March 19, 2008

Why So Angry?

Russell Moore, while filling in for Albert Mohler on the Albert Mohler radio program several months ago, interviewed Tony Jones of Emergent Village.

Listen to the interview.
Read Jones's (.pdf) paper that Moore focuses on during the interview.



After the interview, Moore had some commentary. The following quote caught my attention.


Russell Moore: I think the reason that the emerging church conversation is gaining a foothold is because many in the emerging church are pointing to some people in our churches and they are absolutely right. Too many of our churches are not counter-cultural. Too many of our churches do not have real authenticity. Too many of our churches do not have real community. Too many of our churches are awash in consumerism and boring, American middle-class life.
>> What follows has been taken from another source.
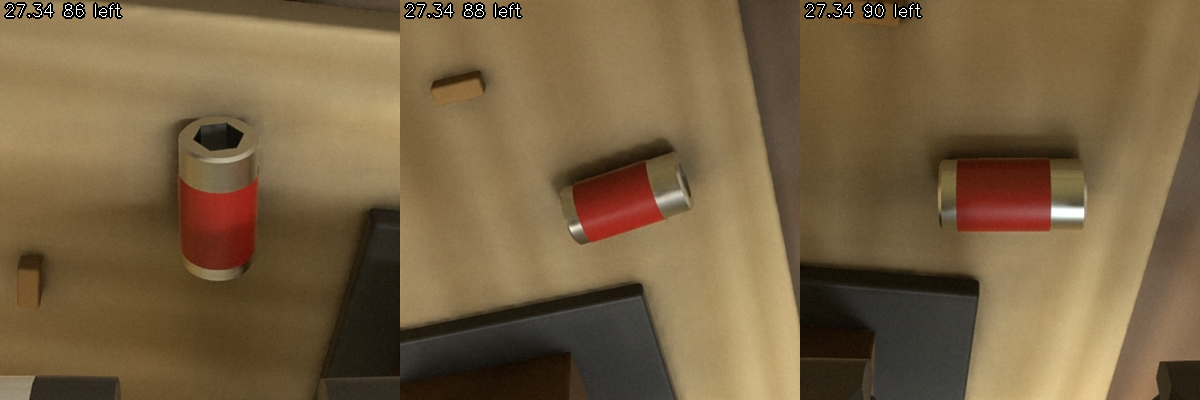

I think the problem is that you have some people that are coming in willing to talk about these things and they're called "Emerging" because they wear black turtlenecks or sit on a stool, but they're faithful Christians. But you have others, like [Tony Jones], kind of growing out of youth ministry curriculum peddlers and [unclear], taking consumerism to the next level.... That's not new. The inerrancy debate that Tony Jones says is new? That's been going on since the Garden of Eden, and it still is. Truth is of God. Truth is about Jesus.

I think it's interesting and somewhat confusing that he starts off by generally agreeing with a lot of what Emergent Village and those in the greater emerging church conversation have been saying*, and then finishes by pouring a load of disdain over most of them. And then he finishes with two seemingly irrelevant rallying platitudes that no one would disagree with. Where does this strong urge to criticize and condemn come from?

Also, Moore repeatedly used a quote to defend the idea of absolute truth that was something along the lines of "my Word is forever settled in the heavens." I hadn't heard it before, and I can't find it in the Bible anywhere. I see a hymn that has it. Is this Scripture or not?

What a confusing and exciting and weird and fun and strange time to be a Christian.


*With the one glaring exception of what I bolded in Moore's comments. Can someone explain to me why "counter-cultural" is good?

4 comments:

tony said...

The real kicker was when he said that people have been debating inerrancy since the Garden of Eden. Seriously?

Jason said...

The Edenites had incredible foresight. That's been the accepted doctrine of Bible-believing Christians since the Garden of Eden.

Anonymous said...

Hi...came across your blog by virtue of Tony Jones post. Please consider this a troll in Christian love.

"And then he finishes with two seemingly irrelevant rallying platitudes that no one would disagree with."

And by "no one", you really mean you. Surely it is axiomatic that God is truth. Therefore truth is of God. Jesus of course said that He is the Truth (John 14.6).

How is that irrelevant on any level? Unless of course you don't hold to that??

Which leads to the next point...I believe what Moore was pointing to in his comment about inerrancy and the Garden of Eden goes back to the original deception by Satan, "Hath God said" or if it helps "Did God really say..." (Gen. 3:1-TNIV). Do you see that?

This, thusly, leads to Psalm 119:89 "Forever, O Lord, Your word is settled (stands firm) in heaven." As followers of Christ, our authority is God's Word, right? The Bible (just in case).

Yes it is in the Bible. I think that what you perceive at criticism and condemnation springs from what appears to be very good concerns to test the spirits (1 John 4:1). Sometimes rebuke and reproof and correction may be received as criticism and condemnation. Perhaps you'd be willing to test the Emergent creeds and doctrines (and oh yeah, they're there...behind all of the eschewing of creeds and doctrines) against Scripture. However, whenever you hear someone "reimagining" hermeneutics be sure to ask yourself if you are hearing that same voice "Did God really say"?

Max

Jason said...

Thanks, Max. I'm thinking about what you've said. If you come back, please leave your own blog or email so we can correspond further.